MPs have vowed to subject the judge, who headed the landmark review into press ethics and practices, to more intense questioning during his second Parliamentary appearance in two days.

John Whittingdale, the chair of the Commons Culture, Media and Sport Select Committee, admitted he intended to give Lord Justice Leveson “a pretty hard time” and will today demand he give his opinion on the merits and demerits of the Royal Charter proposals.

Despite the hard-line intent, MPs are likely to be disappointed. The appeal court judge, recently made head of the Queen’s Bench Division of the judiciary, insisted that he had “said all I can” on the subject in his “bulky” report, and that he would not become involved in post-report discussions.

He told the Lords Committee on the Inquiries Act headed by Lord Shutt that it would be wrong for a serving judge “to step into the political domain” and “absolutely inappropriate” for him to build on the conclusions of his report published last November. He also appeared to suggest that the second stage of his inquiry, which he called the “who-did-what-to-whom” part, might never happen.

The second part of the inquiry – which was ordered by David Cameron following the escalating scandal of phone hacking at Rupert Murdoch’s News International – was supposed to take place after all the criminal prosecutions allied to alleged wrongdoing at the now-defunct News of the World had concluded.

Fear of prejudicing these legal proceedings meant that phone hacking, as Lord Justice Leveson told the Lords, was effectively an “elephant in the room” at the inquiry.

Although lawyers for victims of press excess have demanded Part II still needed to take place, Lord Justice Leveson himself appeared to cast doubt on whether his inquiry will ever meet again. “I don’t know when anyone will ever consider that [Part II], certainly not at the moment. But that is not for me to say,” he said.

The current debate has become centered on the merits of two opposing Royal Charters establishing a new press regulator.
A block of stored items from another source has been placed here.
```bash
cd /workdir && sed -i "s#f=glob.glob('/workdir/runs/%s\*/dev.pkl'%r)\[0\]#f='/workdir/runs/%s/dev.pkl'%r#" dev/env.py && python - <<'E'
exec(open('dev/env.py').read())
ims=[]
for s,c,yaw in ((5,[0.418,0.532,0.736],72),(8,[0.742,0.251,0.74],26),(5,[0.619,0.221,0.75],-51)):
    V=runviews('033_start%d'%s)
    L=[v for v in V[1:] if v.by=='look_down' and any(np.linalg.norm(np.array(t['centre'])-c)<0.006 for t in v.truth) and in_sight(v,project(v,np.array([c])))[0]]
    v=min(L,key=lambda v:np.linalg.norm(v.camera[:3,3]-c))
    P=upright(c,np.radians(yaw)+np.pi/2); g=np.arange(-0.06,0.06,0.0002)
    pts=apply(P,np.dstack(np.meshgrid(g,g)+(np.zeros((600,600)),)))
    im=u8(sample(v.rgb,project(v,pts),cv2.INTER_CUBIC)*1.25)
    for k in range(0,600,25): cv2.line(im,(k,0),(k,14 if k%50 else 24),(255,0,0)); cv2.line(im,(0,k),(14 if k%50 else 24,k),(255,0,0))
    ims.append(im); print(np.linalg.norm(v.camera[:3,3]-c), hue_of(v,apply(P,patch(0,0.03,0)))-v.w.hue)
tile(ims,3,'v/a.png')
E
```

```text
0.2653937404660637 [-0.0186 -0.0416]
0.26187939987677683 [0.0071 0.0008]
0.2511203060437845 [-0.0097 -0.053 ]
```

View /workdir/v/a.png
These have been examined by the Privy Council over the past four months, and it had been expected to advise the Queen this week to put a seal on the option backed by Parliament in March this year.

However, the Privy Council’s final decision has been postponed until the end of this month to allow further negotiations to take place – despite an industry-backed system of regulatory reform being rejected, leaving only one option on the table.

Although a form of “statutory underpinning” was regularly referred to throughout the Leveson Inquiry’s public evidence hearings in 2011 and 2012, the final report itself advocated no defined system of regulatory control.

This is likely to allow Lord Justice Leveson simply to tell Mr Whittingdale and his colleagues, politely, as he did the Lords, that he had “done my best” and “it is for others to decide how to take this forward.”

Mr Whittingdale said ahead of today’s proceedings that it would be “helpful” to learn what Lord Justice Leveson thought of the opposing charters and whether or not they were compliant with the report’s conclusions.

The committee are also unlikely to draw Lord Justice Leveson into the role of deal-maker to end the impasse between the press industry and the politicians.